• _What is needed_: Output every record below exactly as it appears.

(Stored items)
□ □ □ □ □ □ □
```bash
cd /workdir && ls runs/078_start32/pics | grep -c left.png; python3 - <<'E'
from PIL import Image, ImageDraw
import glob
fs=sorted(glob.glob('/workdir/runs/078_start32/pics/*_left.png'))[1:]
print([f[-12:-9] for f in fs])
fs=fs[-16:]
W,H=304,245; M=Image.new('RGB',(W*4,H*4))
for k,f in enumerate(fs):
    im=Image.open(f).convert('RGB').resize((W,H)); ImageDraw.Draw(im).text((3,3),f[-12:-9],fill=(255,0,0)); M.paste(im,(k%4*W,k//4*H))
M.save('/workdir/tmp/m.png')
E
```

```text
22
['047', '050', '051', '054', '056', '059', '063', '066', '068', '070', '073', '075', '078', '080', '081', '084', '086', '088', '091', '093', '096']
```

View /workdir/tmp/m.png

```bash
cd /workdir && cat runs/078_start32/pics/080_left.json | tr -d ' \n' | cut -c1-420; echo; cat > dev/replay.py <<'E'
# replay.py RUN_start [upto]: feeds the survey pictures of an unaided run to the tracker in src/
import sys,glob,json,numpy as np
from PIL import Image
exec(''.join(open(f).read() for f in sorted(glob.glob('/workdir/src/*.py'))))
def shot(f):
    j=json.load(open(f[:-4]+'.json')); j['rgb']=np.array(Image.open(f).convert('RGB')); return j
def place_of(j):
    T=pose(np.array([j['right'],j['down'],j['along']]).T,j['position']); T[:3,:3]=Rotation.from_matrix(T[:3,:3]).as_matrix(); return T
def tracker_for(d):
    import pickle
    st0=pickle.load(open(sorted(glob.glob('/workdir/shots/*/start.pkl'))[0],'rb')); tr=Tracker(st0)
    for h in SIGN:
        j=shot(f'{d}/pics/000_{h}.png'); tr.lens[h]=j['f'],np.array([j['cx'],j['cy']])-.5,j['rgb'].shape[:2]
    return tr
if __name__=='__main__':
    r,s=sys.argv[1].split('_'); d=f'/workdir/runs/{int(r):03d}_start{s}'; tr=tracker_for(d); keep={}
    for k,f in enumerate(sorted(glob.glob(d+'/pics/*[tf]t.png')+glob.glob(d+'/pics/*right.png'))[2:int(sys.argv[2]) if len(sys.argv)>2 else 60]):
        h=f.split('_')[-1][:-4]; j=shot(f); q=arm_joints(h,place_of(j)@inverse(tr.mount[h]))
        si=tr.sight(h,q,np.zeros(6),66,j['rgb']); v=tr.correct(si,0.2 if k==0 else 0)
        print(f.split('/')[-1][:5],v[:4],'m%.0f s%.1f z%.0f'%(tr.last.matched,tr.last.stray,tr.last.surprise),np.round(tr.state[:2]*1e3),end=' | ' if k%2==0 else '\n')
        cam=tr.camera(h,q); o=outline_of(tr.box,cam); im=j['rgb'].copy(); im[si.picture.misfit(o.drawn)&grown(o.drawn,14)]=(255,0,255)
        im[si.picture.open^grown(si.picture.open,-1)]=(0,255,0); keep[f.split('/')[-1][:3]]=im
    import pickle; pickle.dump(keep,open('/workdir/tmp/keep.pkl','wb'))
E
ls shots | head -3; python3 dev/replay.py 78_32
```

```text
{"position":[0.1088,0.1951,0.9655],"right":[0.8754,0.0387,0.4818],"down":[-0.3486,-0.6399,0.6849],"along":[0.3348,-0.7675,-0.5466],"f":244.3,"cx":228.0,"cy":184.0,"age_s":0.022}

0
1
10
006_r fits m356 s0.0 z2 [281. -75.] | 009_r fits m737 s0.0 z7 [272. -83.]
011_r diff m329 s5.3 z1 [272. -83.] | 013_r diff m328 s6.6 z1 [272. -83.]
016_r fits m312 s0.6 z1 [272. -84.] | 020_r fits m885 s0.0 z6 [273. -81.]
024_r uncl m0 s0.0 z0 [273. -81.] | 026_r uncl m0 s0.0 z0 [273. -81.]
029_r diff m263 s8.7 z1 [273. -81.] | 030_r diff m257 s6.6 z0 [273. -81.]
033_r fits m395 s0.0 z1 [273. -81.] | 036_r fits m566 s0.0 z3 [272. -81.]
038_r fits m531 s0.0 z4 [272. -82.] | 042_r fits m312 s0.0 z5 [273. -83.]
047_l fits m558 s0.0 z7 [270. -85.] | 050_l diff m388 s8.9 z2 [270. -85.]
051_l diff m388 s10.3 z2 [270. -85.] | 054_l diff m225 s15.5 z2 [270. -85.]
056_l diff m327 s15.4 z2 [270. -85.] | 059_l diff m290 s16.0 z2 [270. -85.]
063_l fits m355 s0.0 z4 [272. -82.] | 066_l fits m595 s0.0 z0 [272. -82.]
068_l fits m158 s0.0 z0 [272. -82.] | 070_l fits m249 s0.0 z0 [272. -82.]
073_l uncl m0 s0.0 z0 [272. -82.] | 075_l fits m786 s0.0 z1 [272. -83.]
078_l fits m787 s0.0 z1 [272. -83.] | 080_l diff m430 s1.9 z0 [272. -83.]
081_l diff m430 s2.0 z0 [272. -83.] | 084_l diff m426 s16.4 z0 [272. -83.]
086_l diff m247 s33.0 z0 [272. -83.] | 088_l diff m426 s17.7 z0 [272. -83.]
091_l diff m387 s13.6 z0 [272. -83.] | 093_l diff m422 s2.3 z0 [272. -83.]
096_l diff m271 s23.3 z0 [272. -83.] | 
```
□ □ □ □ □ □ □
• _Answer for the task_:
```bash
cd /workdir && ls runs/078_start32/pics | grep -c left.png; python3 - <<'E'
from PIL import Image, ImageDraw
import glob
fs=sorted(glob.glob('/workdir/runs/078_start32/pics/*_left.png'))[1:]
print([f[-12:-9] for f in fs])
fs=fs[-16:]
W,H=304,245; M=Image.new('RGB',(W*4,H*4))
for k,f in enumerate(fs):
    im=Image.open(f).convert('RGB').resize((W,H)); ImageDraw.Draw(im).text((3,3),f[-12:-9],fill=(255,0,0)); M.paste(im,(k%4*W,k//4*H))
M.save('/workdir/tmp/m.png')
E
```

```text
22
['047', '050', '051', '054', '056', '059', '063', '066', '068', '070', '073', '075', '078', '080', '081', '084', '086', '088', '091', '093', '096']
```

View /workdir/tmp/m.png

```bash
cd /workdir && cat runs/078_start32/pics/080_left.json | tr -d ' \n' | cut -c1-420; echo; cat > dev/replay.py <<'E'
# replay.py RUN_start [upto]: feeds the survey pictures of an unaided run to the tracker in src/
import sys,glob,json,numpy as np
from PIL import Image
exec(''.join(open(f).read() for f in sorted(glob.glob('/workdir/src/*.py'))))
def shot(f):
    j=json.load(open(f[:-4]+'.json')); j['rgb']=np.array(Image.open(f).convert('RGB')); return j
def place_of(j):
    T=pose(np.array([j['right'],j['down'],j['along']]).T,j['position']); T[:3,:3]=Rotation.from_matrix(T[:3,:3]).as_matrix(); return T
def tracker_for(d):
    import pickle
    st0=pickle.load(open(sorted(glob.glob('/workdir/shots/*/start.pkl'))[0],'rb')); tr=Tracker(st0)
    for h in SIGN:
        j=shot(f'{d}/pics/000_{h}.png'); tr.lens[h]=j['f'],np.array([j['cx'],j['cy']])-.5,j['rgb'].shape[:2]
    return tr
if __name__=='__main__':
    r,s=sys.argv[1].split('_'); d=f'/workdir/runs/{int(r):03d}_start{s}'; tr=tracker_for(d); keep={}
    for k,f in enumerate(sorted(glob.glob(d+'/pics/*[tf]t.png')+glob.glob(d+'/pics/*right.png'))[2:int(sys.argv[2]) if len(sys.argv)>2 else 60]):
        h=f.split('_')[-1][:-4]; j=shot(f); q=arm_joints(h,place_of(j)@inverse(tr.mount[h]))
        si=tr.sight(h,q,np.zeros(6),66,j['rgb']); v=tr.correct(si,0.2 if k==0 else 0)
        print(f.split('/')[-1][:5],v[:4],'m%.0f s%.1f z%.0f'%(tr.last.matched,tr.last.stray,tr.last.surprise),np.round(tr.state[:2]*1e3),end=' | ' if k%2==0 else '\n')
        cam=tr.camera(h,q); o=outline_of(tr.box,cam); im=j['rgb'].copy(); im[si.picture.misfit(o.drawn)&grown(o.drawn,14)]=(255,0,255)
        im[si.picture.open^grown(si.picture.open,-1)]=(0,255,0); keep[f.split('/')[-1][:3]]=im
    import pickle; pickle.dump(keep,open('/workdir/tmp/keep.pkl','wb'))
E
ls shots | head -3; python3 dev/replay.py 78_32
```

```text
{"position":[0.1088,0.1951,0.9655],"right":[0.8754,0.0387,0.4818],"down":[-0.3486,-0.6399,0.6849],"along":[0.3348,-0.7675,-0.5466],"f":244.3,"cx":228.0,"cy":184.0,"age_s":0.022}

0
1
10
006_r fits m356 s0.0 z2 [281. -75.] | 009_r fits m737 s0.0 z7 [272. -83.]
011_r diff m329 s5.3 z1 [272. -83.] | 013_r diff m328 s6.6 z1 [272. -83.]
016_r fits m312 s0.6 z1 [272. -84.] | 020_r fits m885 s0.0 z6 [273. -81.]
024_r uncl m0 s0.0 z0 [273. -81.] | 026_r uncl m0 s0.0 z0 [273. -81.]
029_r diff m263 s8.7 z1 [273. -81.] | 030_r diff m257 s6.6 z0 [273. -81.]
033_r fits m395 s0.0 z1 [273. -81.] | 036_r fits m566 s0.0 z3 [272. -81.]
038_r fits m531 s0.0 z4 [272. -82.] | 042_r fits m312 s0.0 z5 [273. -83.]
047_l fits m558 s0.0 z7 [270. -85.] | 050_l diff m388 s8.9 z2 [270. -85.]
051_l diff m388 s10.3 z2 [270. -85.] | 054_l diff m225 s15.5 z2 [270. -85.]
056_l diff m327 s15.4 z2 [270. -85.] | 059_l diff m290 s16.0 z2 [270. -85.]
063_l fits m355 s0.0 z4 [272. -82.] | 066_l fits m595 s0.0 z0 [272. -82.]
068_l fits m158 s0.0 z0 [272. -82.] | 070_l fits m249 s0.0 z0 [272. -82.]
073_l uncl m0 s0.0 z0 [272. -82.] | 075_l fits m786 s0.0 z1 [272. -83.]
078_l fits m787 s0.0 z1 [272. -83.] | 080_l diff m430 s1.9 z0 [272. -83.]
081_l diff m430 s2.0 z0 [272. -83.] | 084_l diff m426 s16.4 z0 [272. -83.]
086_l diff m247 s33.0 z0 [272. -83.] | 088_l diff m426 s17.7 z0 [272. -83.]
091_l diff m387 s13.6 z0 [272. -83.] | 093_l diff m422 s2.3 z0 [272. -83.]
096_l diff m271 s23.3 z0 [272. -83.] | 
```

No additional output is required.